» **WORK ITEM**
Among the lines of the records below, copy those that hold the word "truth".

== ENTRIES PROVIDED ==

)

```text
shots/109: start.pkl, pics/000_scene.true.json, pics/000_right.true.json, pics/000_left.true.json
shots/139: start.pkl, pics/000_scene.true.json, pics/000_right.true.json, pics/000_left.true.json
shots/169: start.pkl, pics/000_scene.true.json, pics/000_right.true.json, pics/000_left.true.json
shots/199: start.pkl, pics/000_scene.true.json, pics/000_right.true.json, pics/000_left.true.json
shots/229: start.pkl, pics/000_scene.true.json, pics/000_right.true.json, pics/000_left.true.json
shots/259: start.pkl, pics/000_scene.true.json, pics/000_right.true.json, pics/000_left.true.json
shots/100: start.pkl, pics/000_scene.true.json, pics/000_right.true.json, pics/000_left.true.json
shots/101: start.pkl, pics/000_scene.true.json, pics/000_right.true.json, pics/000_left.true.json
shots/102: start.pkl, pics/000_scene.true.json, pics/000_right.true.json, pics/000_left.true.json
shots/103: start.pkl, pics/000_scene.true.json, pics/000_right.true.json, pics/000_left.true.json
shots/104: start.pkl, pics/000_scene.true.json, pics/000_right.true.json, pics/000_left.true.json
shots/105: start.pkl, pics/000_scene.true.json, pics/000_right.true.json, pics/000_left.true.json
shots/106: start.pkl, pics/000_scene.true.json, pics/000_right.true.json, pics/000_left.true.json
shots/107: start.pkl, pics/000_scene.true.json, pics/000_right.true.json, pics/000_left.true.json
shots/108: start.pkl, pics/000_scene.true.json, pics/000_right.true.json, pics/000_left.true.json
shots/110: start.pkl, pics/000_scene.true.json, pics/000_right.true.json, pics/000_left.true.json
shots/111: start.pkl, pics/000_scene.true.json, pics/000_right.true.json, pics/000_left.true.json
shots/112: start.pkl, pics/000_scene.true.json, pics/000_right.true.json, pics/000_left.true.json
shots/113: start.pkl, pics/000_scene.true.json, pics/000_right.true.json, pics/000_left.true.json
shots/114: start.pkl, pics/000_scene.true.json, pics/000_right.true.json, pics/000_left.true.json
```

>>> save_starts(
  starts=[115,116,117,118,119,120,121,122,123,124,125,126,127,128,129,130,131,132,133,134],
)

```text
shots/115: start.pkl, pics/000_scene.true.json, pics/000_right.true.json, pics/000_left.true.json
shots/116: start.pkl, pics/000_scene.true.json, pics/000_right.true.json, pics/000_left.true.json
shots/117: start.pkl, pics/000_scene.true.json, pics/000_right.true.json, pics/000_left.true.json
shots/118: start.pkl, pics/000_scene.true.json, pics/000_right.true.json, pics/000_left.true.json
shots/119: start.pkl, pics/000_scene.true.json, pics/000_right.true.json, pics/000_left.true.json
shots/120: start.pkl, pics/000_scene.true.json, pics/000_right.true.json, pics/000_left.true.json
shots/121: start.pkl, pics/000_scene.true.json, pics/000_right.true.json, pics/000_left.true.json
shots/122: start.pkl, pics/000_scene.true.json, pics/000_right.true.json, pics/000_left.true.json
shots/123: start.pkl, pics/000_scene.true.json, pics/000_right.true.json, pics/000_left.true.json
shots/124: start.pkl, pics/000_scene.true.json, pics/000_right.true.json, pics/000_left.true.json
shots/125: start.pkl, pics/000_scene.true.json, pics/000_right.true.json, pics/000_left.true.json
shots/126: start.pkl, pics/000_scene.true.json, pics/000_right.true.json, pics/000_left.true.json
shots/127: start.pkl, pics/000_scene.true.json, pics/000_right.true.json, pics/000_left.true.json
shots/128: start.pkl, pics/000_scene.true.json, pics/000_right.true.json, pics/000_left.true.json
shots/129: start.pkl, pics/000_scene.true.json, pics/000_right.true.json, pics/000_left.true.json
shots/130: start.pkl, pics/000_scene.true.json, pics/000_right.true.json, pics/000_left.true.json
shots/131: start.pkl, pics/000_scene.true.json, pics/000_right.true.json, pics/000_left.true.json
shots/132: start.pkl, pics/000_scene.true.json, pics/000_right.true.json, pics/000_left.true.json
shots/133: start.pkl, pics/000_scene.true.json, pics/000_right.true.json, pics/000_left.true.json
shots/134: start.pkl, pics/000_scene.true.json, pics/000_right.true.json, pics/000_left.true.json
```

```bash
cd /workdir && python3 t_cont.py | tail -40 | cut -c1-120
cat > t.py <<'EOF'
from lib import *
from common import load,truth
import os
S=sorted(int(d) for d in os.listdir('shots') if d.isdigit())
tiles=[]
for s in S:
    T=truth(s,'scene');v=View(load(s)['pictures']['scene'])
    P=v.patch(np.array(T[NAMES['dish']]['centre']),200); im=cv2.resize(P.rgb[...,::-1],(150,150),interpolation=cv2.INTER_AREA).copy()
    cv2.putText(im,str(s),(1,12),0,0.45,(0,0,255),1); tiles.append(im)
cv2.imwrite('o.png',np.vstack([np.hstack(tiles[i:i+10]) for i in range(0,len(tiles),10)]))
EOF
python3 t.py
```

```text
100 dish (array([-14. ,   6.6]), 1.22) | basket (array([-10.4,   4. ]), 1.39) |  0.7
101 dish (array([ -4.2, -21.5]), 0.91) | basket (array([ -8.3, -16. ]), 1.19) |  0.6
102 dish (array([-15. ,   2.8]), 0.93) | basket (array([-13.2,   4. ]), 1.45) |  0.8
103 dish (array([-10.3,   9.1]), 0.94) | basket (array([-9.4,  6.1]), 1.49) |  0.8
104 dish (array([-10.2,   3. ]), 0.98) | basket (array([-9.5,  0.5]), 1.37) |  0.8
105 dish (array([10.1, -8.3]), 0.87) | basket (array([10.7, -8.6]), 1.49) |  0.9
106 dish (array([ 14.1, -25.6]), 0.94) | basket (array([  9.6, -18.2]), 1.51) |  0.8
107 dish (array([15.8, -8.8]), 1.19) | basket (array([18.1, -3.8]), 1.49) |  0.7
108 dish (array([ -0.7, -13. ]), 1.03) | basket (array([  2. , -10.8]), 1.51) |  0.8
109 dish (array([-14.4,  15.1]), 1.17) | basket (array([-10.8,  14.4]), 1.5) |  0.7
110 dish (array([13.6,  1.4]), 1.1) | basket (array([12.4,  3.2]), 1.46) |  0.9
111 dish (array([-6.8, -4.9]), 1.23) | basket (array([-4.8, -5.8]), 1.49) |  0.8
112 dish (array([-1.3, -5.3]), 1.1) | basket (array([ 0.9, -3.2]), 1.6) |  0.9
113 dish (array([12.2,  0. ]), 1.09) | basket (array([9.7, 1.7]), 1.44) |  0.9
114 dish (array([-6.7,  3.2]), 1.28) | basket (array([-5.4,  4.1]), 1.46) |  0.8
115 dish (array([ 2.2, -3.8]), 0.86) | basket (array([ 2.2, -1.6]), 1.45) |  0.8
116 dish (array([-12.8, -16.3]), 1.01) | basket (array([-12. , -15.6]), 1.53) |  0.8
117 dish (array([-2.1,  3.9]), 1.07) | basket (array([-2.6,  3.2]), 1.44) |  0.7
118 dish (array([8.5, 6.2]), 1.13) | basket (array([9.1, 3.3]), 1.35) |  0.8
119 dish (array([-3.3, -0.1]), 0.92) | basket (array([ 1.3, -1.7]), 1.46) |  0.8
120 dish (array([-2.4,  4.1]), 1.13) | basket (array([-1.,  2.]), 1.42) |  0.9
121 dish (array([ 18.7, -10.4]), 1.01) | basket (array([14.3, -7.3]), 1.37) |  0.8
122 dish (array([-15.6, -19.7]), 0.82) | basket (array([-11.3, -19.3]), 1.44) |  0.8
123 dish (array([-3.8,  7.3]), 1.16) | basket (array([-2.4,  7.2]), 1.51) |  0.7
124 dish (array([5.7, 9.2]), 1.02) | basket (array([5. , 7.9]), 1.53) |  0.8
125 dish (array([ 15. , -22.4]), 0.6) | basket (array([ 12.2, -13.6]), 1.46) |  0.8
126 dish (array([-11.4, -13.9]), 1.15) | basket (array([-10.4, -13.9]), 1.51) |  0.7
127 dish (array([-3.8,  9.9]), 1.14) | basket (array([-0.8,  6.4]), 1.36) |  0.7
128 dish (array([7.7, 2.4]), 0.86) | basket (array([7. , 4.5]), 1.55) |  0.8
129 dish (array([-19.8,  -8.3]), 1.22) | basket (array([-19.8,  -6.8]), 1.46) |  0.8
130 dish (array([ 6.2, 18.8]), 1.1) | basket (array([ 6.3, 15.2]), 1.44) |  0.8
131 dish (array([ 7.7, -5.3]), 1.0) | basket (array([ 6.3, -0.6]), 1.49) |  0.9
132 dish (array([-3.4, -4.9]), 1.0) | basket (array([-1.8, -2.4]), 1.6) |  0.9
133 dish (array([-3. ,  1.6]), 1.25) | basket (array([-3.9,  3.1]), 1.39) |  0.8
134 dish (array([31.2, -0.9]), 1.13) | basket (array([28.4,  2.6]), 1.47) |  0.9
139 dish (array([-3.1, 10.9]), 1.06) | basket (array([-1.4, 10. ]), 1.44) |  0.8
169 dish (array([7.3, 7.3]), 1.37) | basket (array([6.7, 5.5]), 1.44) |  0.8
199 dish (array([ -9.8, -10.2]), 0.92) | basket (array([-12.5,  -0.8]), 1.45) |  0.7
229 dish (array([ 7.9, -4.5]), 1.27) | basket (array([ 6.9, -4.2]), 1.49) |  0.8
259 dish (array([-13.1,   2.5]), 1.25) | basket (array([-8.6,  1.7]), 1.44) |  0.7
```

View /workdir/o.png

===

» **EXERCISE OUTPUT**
from common import load,truth
    T=truth(s,'scene');v=View(load(s)['pictures']['scene'])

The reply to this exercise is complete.